Local Residents, Environmental Groups File Three New Lawsuits Challenging Rio Grande Valley LNG Export Terminals

Today, the Sierra Club joined local residents and the City of Port Isabel in filing a set of lawsuits challenging approvals for three highly polluting fracked gas export terminals in Texas’s Rio Grande Valley. 

  • The Shrimpers and Fisherman of the RGV, with representation by Texas RioGrande Legal Aid, and the Sierra Club filed a lawsuit in the U.S. Court of Appeals for the Fifth Circuit challenging the Army Corps of Engineers’ issuance of a Clean Water Act section 404 permit for the Rio Grande LNG and Rio Bravo Pipeline project. The groups argue that the Corps failed to avoid or mitigate negative impacts to wetlands.  

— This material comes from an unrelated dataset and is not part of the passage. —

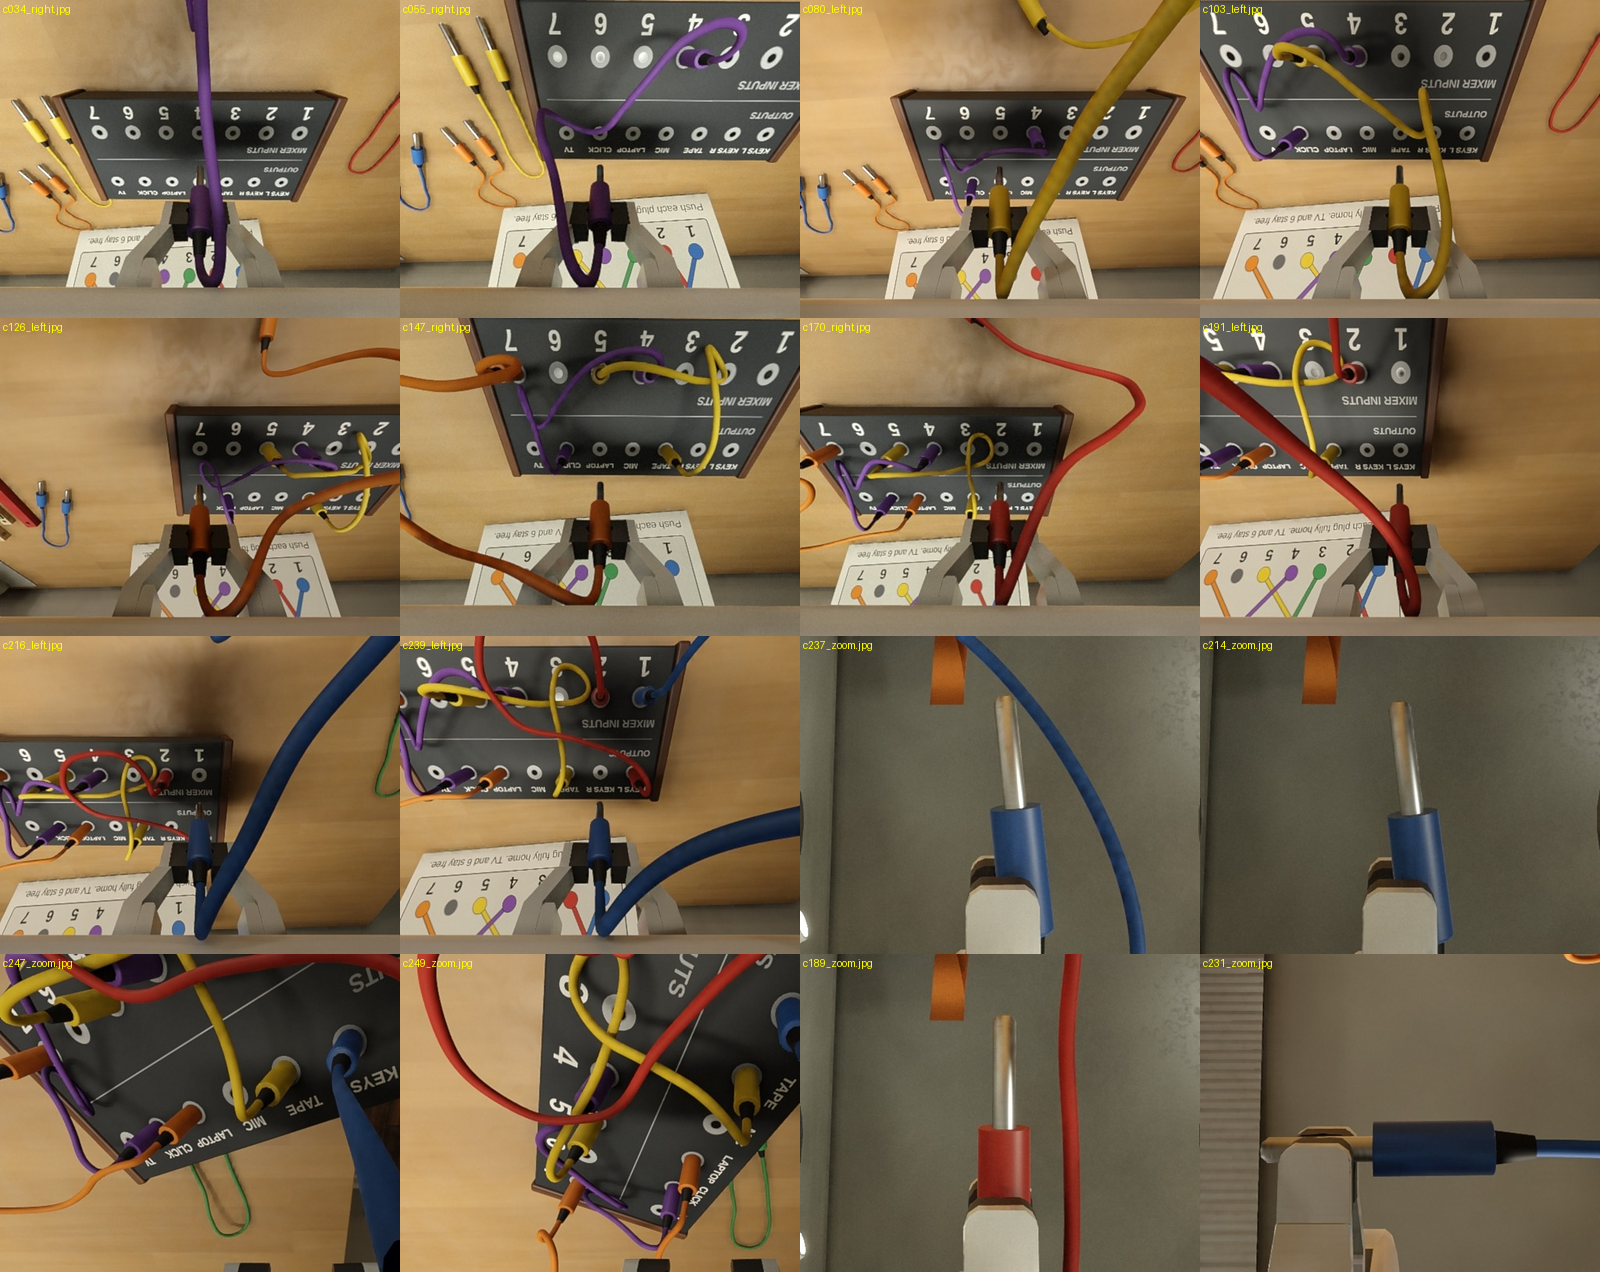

  • The Sierra Club, community groups Save RGV from LNG and Vecinos para el Bienestar de la Comunidad Costera (represented by Texas RioGrande Legal Aid), and the City of Port Isabel filed two lawsuits in the U.S. Court of Appeals for the DC Circuit challenging the flawed approval by the Federal Energy Regulatory Commission (FERC) of the Annova LNG and Texas LNG projects. The suit argues that FERC’s socioeconomic and environmental justice analyses were flawed, as were the commission’s overall determination that the polluting projects are in the public interest. The same groups have already filed suit challenging FERC’s approval of Rio Grande LNG and Rio Bravo Pipeline 

If built, the cumulative impacts of the Annova LNG, Texas LNG, and Rio Grande LNG and the Rio Bravo pipeline would be devastating for the health and safety of local communities as well as for industries like eco-tourism and shrimping that rely on a pristine coastline. 

“In their approvals of these three highly polluting fracked gas export facilities, federal agencies violated the law by ignoring serious threats to local communities and the environment of the Rio Grande Valley,” said Sierra Club Senior Attorney Nathan Matthews. “It is unacceptable for these agencies to refuse to consider environmental justice and the irreparable harm these projects would cause, and today we continue the fight to hold them accountable and ensure these toxic facilities are never built.”